Por MARI ÁNGELES SOLÍS / La habitación era húmeda y casi siempre, solitaria.
En un rincón, el muñeco de trapo, colocado, mirando continuamente en la misma dirección. Del techo, colgando la cruceta de la marioneta. Y el muñeco, inmóvil, la observaba. Ella esperaba a que llegase aquel momento en que entrasen esas manos y la hiciesen volar y vibrar. El muñeco a veces se envolvía en su inmovilismo pero no se dejaba ganar por la tristeza, porque sabía que su amiga, estaba siendo manejada, manipulada… si no fuera por las cuerdas, sería al igual que él, un muñeco de trapo sucio y descolorido…

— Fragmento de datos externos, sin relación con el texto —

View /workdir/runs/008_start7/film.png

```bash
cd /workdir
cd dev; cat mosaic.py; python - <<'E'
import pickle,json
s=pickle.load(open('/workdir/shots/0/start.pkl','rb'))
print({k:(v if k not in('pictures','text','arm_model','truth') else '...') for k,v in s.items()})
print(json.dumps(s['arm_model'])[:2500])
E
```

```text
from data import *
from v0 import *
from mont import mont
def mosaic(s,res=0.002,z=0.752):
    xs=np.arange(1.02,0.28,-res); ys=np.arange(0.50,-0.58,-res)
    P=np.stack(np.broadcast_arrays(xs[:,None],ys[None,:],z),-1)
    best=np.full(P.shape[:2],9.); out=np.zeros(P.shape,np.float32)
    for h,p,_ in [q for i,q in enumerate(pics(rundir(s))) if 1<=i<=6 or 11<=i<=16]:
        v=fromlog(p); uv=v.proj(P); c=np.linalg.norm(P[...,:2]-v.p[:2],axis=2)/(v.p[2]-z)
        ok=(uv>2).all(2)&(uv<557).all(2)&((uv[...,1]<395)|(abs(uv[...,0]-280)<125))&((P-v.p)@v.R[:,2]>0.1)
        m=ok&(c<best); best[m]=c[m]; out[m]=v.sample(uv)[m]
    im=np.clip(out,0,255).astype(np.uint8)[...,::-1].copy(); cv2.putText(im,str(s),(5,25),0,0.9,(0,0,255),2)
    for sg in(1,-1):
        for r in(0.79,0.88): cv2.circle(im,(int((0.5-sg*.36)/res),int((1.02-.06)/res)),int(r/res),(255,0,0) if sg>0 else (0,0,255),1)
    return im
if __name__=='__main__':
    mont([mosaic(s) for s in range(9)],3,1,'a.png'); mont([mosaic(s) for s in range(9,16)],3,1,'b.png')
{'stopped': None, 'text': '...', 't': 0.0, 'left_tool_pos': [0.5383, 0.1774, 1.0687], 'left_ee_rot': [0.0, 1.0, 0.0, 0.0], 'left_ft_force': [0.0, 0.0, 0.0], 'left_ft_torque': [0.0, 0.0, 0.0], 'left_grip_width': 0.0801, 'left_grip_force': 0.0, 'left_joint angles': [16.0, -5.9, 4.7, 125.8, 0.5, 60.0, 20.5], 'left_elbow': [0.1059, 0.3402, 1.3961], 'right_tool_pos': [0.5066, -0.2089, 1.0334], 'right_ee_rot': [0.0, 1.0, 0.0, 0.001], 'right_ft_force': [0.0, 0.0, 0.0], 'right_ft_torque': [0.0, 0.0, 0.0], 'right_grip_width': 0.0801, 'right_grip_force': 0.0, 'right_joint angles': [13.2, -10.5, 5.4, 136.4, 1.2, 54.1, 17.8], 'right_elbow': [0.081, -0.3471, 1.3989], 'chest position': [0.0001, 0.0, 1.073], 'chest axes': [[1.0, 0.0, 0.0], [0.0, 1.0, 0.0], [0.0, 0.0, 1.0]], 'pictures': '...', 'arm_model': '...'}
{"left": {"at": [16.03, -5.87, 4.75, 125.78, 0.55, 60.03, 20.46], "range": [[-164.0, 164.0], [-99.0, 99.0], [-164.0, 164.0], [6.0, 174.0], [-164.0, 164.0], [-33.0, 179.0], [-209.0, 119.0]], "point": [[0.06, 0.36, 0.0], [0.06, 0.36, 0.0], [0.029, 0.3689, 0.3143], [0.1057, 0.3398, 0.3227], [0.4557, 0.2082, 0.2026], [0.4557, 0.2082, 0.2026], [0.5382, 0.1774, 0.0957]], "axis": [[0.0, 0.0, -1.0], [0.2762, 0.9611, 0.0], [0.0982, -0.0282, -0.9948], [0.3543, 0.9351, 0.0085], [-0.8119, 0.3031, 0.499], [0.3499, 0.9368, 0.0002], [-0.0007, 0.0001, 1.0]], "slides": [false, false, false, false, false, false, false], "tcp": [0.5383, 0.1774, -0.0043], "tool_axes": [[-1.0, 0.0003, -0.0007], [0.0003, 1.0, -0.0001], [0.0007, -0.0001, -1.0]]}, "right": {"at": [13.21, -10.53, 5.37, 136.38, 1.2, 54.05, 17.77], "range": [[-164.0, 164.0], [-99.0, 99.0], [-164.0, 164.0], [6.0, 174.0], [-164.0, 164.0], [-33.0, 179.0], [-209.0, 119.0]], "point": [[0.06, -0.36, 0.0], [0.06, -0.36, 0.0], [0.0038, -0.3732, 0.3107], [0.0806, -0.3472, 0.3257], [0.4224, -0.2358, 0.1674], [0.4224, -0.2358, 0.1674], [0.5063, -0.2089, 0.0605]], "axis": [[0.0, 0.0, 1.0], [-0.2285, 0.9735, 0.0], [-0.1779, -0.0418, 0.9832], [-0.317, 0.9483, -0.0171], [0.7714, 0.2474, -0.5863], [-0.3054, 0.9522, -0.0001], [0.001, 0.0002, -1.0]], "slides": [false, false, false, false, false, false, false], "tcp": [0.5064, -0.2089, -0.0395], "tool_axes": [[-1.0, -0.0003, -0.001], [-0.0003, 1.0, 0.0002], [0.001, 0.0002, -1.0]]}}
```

El tiempo pasaba. La marioneta despertó una mañana con la absurda idea de ser libre. Y miró sus cuerdas, sin caer en la cuenta de que, esas cuerdas, eran la única posibilidad de tenía de adquirir un poco de vida… pero las quiso romper. En un macabro balanceo, empezó a tirar. Primero suavemente. Después con movimientos más bruscos hasta que… finalmente, arrancó las cuerdas y vio en lo alto, la cruceta girando en el infinito.
Quedó en el suelo, sola, rota, descolorida, sin movimiento. Fue entonces… la tormenta rugía fuera… el muñeco de trapo se arrastró y llegó hasta ella. La abrazó… estaban de igual a igual. La marioneta suspiró. Al romper sus cuerdas había encontrado la libertad. Tenía a su lado al muñeco que la abrazaba… y toda esa escena, rodeada de un silencio sepulcral, hizo brillar la luz de sus corazones.
La habitación se iluminó… cuando el muñeco dijo: “aunque te hayan hundido, yo te quiero. Incluso más”.